6.9
Currency // Castration
GELD
First impressions, they say, are everything. For instance, GELD’s old record label described the Melbourne, quartet’s 2016 self-titled debut 7-inch as “psychedelic hardcore,” and the band have been paying for it ever since.
In recent interviews, GELD conceded that the implied trippiness of their inherited genre tag could have something to do with how guitarist Cormac Ó Síocháin prefers to slather tone-warping phaser and wah-wah effects into the band’s hyper-speed missives, rather than just put his boot down on a dimed-out DS-1 distortion pedal. Then again, it could be that the artwork for the band’s new Currency // Castration has a much more vibrant colour palette than your average hardcore release, its surrealistic, pastel-print skull screaming into the void like a cousin of that disembodied head on the cover of The Cure’s 4:13 Dream. Even Síocháin suggested that certain songs from their sophomore album took months to complete, since “Al [Smith, vocalist] wants to be Agnostic Front and the rest of us want to be Pink Floyd.” But let’s not fool ourselves with the dressings: Currency // Castration is raw, unchecked hardcore aggression. And good on GELD for ultimately getting it out there.
To that end, the act’s first album for the esteemed Relapse imprint isn’t quite as odd as their influences would suggest. You can maybe sense a bit of Agnostic Front in how “Secret Prison” finds Ó Síocháin’s rhythmic wrist delivering crossover-style precision in the vein of the New York greats’ Cause for Alarm, but no one’s mistaking this record for Piper at the Gates of Dawn. Instead, GELD’s latest, drilled-down attack seems to be pulling influence from the primordial days of Japanese d-beat — “Cut You Down” is a bpm-jolted rage-out a la Gauze; the bluster of Ó Síocháin’s slash-and-burn shredding throughout his two-minute solo on “The Fix Is In,” performed across multiple tempos, gives off G.I.S.M. vibes.

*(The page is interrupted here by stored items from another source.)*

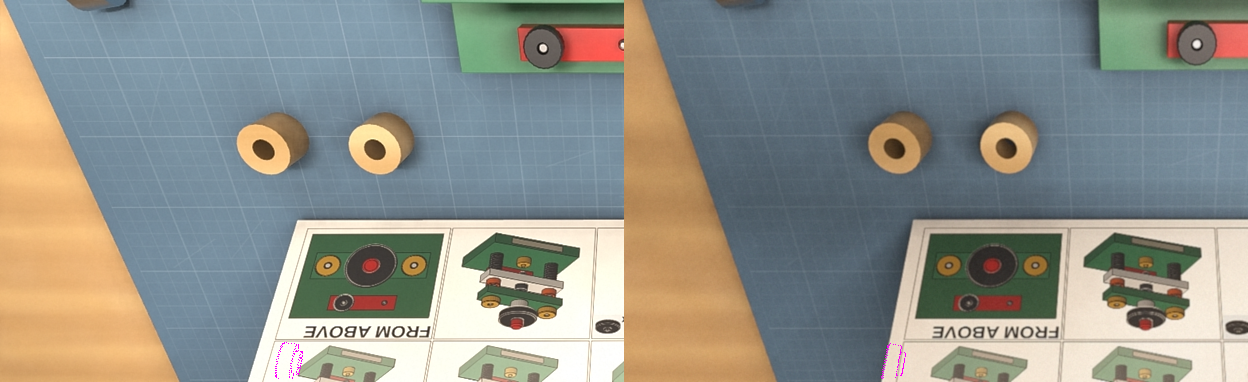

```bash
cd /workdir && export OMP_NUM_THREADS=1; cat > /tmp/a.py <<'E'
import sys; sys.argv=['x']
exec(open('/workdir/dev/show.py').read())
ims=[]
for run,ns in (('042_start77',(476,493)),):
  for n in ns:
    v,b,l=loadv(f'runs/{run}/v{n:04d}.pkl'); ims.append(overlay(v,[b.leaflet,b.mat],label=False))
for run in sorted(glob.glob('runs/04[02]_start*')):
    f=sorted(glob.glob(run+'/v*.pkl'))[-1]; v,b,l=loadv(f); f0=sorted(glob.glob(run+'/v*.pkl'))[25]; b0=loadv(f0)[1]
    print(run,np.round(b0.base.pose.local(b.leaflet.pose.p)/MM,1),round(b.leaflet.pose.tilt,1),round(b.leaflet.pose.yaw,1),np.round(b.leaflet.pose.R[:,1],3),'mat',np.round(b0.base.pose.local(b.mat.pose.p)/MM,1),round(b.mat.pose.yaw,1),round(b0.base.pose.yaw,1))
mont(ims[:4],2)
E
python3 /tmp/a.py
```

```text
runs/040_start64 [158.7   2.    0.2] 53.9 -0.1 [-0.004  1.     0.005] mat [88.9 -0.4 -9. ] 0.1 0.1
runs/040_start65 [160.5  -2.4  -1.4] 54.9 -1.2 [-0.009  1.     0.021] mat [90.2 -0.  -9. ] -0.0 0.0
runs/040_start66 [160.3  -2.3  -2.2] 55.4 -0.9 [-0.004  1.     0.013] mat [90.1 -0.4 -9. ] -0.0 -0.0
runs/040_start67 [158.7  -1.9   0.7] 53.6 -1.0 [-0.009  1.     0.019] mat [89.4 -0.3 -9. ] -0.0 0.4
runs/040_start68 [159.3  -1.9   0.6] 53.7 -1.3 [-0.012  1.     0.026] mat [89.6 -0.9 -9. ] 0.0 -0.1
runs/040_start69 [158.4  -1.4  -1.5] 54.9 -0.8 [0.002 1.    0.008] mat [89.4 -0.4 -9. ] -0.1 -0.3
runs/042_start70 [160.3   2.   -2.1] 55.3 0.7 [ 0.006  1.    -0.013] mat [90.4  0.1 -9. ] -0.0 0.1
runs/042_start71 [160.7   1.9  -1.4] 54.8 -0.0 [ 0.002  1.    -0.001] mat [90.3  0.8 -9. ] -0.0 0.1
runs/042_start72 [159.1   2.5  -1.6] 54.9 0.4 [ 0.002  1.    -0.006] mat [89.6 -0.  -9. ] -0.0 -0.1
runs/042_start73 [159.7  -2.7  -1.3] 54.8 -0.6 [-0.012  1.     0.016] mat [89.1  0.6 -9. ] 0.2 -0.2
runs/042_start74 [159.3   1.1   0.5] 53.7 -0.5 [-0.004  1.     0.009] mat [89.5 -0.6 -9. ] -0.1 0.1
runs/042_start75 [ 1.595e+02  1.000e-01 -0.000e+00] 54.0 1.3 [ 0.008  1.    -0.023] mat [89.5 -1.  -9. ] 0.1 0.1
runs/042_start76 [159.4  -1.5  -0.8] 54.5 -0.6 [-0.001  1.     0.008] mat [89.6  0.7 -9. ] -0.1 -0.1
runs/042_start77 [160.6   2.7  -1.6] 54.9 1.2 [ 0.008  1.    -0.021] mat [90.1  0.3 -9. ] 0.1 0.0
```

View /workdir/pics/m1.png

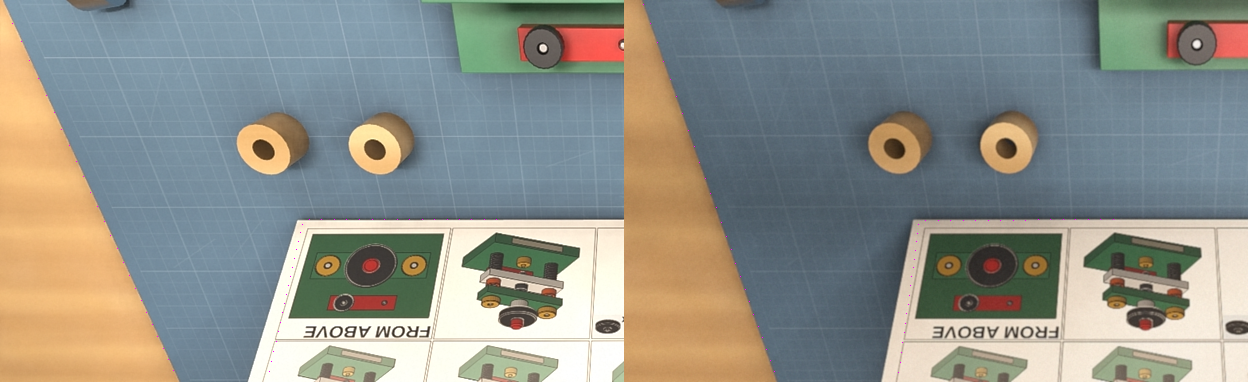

For his part, Smith’s ungodly rasp is marked with an abstract cynicism. Paranoid thoughts point to innumerable, yet untold dangers closing in on him (“The Fix Is In”); society’s “monolithic forces” have left him drained and nihilistic (“It’s hard to care when you’re tired,” he howls on “Hanging from a Rope”); and every waking hour just compounds his frustrations (“Clock Keeps Crawling”). Bitter stuff, on the whole, with Smith’s lines on the penultimate “Secret Prison” highlighting an impenetrable, isolated mindscape. Instrumental finale “Castration” brings the mix out of the red through some sparse acoustic guitar, but the morose melody isn’t exactly a calming comedown.
The tricky thing with Currency // Castration is that while GELD sound fierce, outside of a few guitar textures and tempo changes this is a pretty straight-forward d-beater. Then again, not every album has to completely redefine the parameters of hardcore punk. While perhaps painted by their early promo team as genre-pushers, that’s not much of a concern for GELD (“The only rule is that we all like it,” Smith told Treble of the end-goal). Again, good on them.
The blown-out tones and bitter vibes of the Australian group’s latest release might not expand your mind, but it’s still a decent head-trip.